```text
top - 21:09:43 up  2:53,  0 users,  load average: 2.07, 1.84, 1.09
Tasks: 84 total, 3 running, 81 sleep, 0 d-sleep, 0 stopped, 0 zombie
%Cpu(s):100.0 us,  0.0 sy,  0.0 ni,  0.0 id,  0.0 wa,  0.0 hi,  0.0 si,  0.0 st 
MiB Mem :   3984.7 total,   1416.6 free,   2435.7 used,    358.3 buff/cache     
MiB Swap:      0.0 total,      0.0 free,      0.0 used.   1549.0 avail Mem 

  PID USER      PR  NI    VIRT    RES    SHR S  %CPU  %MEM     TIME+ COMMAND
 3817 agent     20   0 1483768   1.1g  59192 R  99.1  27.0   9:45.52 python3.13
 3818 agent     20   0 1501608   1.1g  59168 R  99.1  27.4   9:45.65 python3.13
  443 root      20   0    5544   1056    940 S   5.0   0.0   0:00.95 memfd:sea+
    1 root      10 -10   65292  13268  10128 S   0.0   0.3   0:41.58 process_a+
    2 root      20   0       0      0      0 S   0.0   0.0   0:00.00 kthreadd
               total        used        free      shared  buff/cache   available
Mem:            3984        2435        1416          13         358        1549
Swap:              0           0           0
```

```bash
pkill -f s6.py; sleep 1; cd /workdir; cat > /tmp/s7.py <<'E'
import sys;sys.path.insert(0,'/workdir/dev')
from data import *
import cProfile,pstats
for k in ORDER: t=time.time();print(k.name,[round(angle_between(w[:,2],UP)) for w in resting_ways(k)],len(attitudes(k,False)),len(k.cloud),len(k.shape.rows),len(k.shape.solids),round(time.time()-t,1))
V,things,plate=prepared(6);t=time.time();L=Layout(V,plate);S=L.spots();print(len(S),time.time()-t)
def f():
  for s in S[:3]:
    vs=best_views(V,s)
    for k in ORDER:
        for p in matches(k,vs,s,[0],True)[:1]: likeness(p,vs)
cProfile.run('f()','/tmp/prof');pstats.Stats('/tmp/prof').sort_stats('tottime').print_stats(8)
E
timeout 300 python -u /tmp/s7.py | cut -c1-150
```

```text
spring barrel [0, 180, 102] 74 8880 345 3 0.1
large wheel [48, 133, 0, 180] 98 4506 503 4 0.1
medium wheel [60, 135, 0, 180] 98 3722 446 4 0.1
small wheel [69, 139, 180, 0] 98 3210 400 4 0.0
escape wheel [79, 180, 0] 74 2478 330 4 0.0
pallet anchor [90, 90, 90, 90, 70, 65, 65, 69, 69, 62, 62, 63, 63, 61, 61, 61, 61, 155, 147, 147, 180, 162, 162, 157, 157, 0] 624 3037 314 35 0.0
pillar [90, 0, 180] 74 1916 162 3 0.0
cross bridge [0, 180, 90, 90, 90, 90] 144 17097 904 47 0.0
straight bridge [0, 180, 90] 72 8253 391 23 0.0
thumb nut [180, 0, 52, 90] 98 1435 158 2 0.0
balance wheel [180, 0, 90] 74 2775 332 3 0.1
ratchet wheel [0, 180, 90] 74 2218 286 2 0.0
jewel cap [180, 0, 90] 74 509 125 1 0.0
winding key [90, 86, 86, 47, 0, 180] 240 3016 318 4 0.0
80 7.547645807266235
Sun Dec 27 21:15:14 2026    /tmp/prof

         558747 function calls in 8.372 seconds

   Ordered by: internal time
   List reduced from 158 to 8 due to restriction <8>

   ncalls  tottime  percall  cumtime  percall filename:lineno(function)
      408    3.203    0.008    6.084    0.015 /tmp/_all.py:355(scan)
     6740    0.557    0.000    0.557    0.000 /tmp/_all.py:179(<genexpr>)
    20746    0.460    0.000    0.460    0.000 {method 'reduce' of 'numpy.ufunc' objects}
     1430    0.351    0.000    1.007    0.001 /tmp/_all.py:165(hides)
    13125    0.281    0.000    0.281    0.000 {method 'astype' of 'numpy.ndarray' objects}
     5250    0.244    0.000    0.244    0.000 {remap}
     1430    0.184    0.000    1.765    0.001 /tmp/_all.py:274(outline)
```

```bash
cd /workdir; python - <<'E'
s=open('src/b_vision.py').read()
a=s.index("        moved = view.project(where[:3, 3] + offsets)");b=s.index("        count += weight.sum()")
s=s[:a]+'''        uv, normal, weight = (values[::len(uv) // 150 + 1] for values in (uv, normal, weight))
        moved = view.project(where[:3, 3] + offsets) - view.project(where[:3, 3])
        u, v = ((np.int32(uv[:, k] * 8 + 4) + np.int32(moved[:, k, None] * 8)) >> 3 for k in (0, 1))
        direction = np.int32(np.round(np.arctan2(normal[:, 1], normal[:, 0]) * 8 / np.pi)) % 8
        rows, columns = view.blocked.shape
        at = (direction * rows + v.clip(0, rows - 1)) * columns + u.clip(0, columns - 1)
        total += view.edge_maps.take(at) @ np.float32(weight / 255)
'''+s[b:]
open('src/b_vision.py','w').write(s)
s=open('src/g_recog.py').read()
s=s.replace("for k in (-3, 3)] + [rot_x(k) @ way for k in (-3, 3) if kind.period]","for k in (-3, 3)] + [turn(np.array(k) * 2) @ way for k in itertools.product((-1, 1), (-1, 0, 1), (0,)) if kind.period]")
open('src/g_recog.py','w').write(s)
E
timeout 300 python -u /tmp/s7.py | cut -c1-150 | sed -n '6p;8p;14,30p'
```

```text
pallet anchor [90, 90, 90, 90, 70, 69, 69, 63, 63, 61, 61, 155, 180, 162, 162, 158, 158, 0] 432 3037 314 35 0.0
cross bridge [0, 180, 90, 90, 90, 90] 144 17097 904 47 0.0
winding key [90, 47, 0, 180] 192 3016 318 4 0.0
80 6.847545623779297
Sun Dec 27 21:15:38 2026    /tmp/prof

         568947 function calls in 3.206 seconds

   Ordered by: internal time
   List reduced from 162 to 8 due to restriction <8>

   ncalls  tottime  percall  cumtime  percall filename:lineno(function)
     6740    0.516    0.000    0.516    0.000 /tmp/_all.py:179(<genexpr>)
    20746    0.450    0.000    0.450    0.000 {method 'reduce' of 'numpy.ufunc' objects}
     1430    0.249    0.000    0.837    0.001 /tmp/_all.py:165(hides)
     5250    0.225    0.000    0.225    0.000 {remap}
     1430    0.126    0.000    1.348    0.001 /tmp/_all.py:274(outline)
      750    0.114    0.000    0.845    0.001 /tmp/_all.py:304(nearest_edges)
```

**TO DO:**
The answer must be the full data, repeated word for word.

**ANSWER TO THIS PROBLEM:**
```text
top - 21:09:43 up  2:53,  0 users,  load average: 2.07, 1.84, 1.09
Tasks: 84 total, 3 running, 81 sleep, 0 d-sleep, 0 stopped, 0 zombie
%Cpu(s):100.0 us,  0.0 sy,  0.0 ni,  0.0 id,  0.0 wa,  0.0 hi,  0.0 si,  0.0 st 
MiB Mem :   3984.7 total,   1416.6 free,   2435.7 used,    358.3 buff/cache     
MiB Swap:      0.0 total,      0.0 free,      0.0 used.   1549.0 avail Mem 

  PID USER      PR  NI    VIRT    RES    SHR S  %CPU  %MEM     TIME+ COMMAND
 3817 agent     20   0 1483768   1.1g  59192 R  99.1  27.0   9:45.52 python3.13
 3818 agent     20   0 1501608   1.1g  59168 R  99.1  27.4   9:45.65 python3.13
  443 root      20   0    5544   1056    940 S   5.0   0.0   0:00.95 memfd:sea+
    1 root      10 -10   65292  13268  10128 S   0.0   0.3   0:41.58 process_a+
    2 root      20   0       0      0      0 S   0.0   0.0   0:00.00 kthreadd
               total        used        free      shared  buff/cache   available
Mem:            3984        2435        1416          13         358        1549
Swap:              0           0           0
```

```bash
pkill -f s6.py; sleep 1; cd /workdir; cat > /tmp/s7.py <<'E'
import sys;sys.path.insert(0,'/workdir/dev')
from data import *
import cProfile,pstats
for k in ORDER: t=time.time();print(k.name,[round(angle_between(w[:,2],UP)) for w in resting_ways(k)],len(attitudes(k,False)),len(k.cloud),len(k.shape.rows),len(k.shape.solids),round(time.time()-t,1))
V,things,plate=prepared(6);t=time.time();L=Layout(V,plate);S=L.spots();print(len(S),time.time()-t)
def f():
  for s in S[:3]:
    vs=best_views(V,s)
    for k in ORDER:
        for p in matches(k,vs,s,[0],True)[:1]: likeness(p,vs)
cProfile.run('f()','/tmp/prof');pstats.Stats('/tmp/prof').sort_stats('tottime').print_stats(8)
E
timeout 300 python -u /tmp/s7.py | cut -c1-150
```

```text
spring barrel [0, 180, 102] 74 8880 345 3 0.1
large wheel [48, 133, 0, 180] 98 4506 503 4 0.1
medium wheel [60, 135, 0, 180] 98 3722 446 4 0.1
small wheel [69, 139, 180, 0] 98 3210 400 4 0.0
escape wheel [79, 180, 0] 74 2478 330 4 0.0
pallet anchor [90, 90, 90, 90, 70, 65, 65, 69, 69, 62, 62, 63, 63, 61, 61, 61, 61, 155, 147, 147, 180, 162, 162, 157, 157, 0] 624 3037 314 35 0.0
pillar [90, 0, 180] 74 1916 162 3 0.0
cross bridge [0, 180, 90, 90, 90, 90] 144 17097 904 47 0.0
straight bridge [0, 180, 90] 72 8253 391 23 0.0
thumb nut [180, 0, 52, 90] 98 1435 158 2 0.0
balance wheel [180, 0, 90] 74 2775 332 3 0.1
ratchet wheel [0, 180, 90] 74 2218 286 2 0.0
jewel cap [180, 0, 90] 74 509 125 1 0.0
winding key [90, 86, 86, 47, 0, 180] 240 3016 318 4 0.0
80 7.547645807266235
Sun Dec 27 21:15:14 2026    /tmp/prof

         558747 function calls in 8.372 seconds

   Ordered by: internal time
   List reduced from 158 to 8 due to restriction <8>

   ncalls  tottime  percall  cumtime  percall filename:lineno(function)
      408    3.203    0.008    6.084    0.015 /tmp/_all.py:355(scan)
     6740    0.557    0.000    0.557    0.000 /tmp/_all.py:179(<genexpr>)
    20746    0.460    0.000    0.460    0.000 {method 'reduce' of 'numpy.ufunc' objects}
     1430    0.351    0.000    1.007    0.001 /tmp/_all.py:165(hides)
    13125    0.281    0.000    0.281    0.000 {method 'astype' of 'numpy.ndarray' objects}
     5250    0.244    0.000    0.244    0.000 {remap}
     1430    0.184    0.000    1.765    0.001 /tmp/_all.py:274(outline)
```

```bash
cd /workdir; python - <<'E'
s=open('src/b_vision.py').read()
a=s.index("        moved = view.project(where[:3, 3] + offsets)");b=s.index("        count += weight.sum()")
s=s[:a]+'''        uv, normal, weight = (values[::len(uv) // 150 + 1] for values in (uv, normal, weight))
        moved = view.project(where[:3, 3] + offsets) - view.project(where[:3, 3])
        u, v = ((np.int32(uv[:, k] * 8 + 4) + np.int32(moved[:, k, None] * 8)) >> 3 for k in (0, 1))
        direction = np.int32(np.round(np.arctan2(normal[:, 1], normal[:, 0]) * 8 / np.pi)) % 8
        rows, columns = view.blocked.shape
        at = (direction * rows + v.clip(0, rows - 1)) * columns + u.clip(0, columns - 1)
        total += view.edge_maps.take(at) @ np.float32(weight / 255)
'''+s[b:]
open('src/b_vision.py','w').write(s)
s=open('src/g_recog.py').read()
s=s.replace("for k in (-3, 3)] + [rot_x(k) @ way for k in (-3, 3) if kind.period]","for k in (-3, 3)] + [turn(np.array(k) * 2) @ way for k in itertools.product((-1, 1), (-1, 0, 1), (0,)) if kind.period]")
open('src/g_recog.py','w').write(s)
E
timeout 300 python -u /tmp/s7.py | cut -c1-150 | sed -n '6p;8p;14,30p'
```

```text
pallet anchor [90, 90, 90, 90, 70, 69, 69, 63, 63, 61, 61, 155, 180, 162, 162, 158, 158, 0] 432 3037 314 35 0.0
cross bridge [0, 180, 90, 90, 90, 90] 144 17097 904 47 0.0
winding key [90, 47, 0, 180] 192 3016 318 4 0.0
80 6.847545623779297
Sun Dec 27 21:15:38 2026    /tmp/prof

         568947 function calls in 3.206 seconds

   Ordered by: internal time
   List reduced from 162 to 8 due to restriction <8>

   ncalls  tottime  percall  cumtime  percall filename:lineno(function)
     6740    0.516    0.000    0.516    0.000 /tmp/_all.py:179(<genexpr>)
    20746    0.450    0.000    0.450    0.000 {method 'reduce' of 'numpy.ufunc' objects}
     1430    0.249    0.000    0.837    0.001 /tmp/_all.py:165(hides)
     5250    0.225    0.000    0.225    0.000 {remap}
     1430    0.126    0.000    1.348    0.001 /tmp/_all.py:274(outline)
      750    0.114    0.000    0.845    0.001 /tmp/_all.py:304(nearest_edges)
```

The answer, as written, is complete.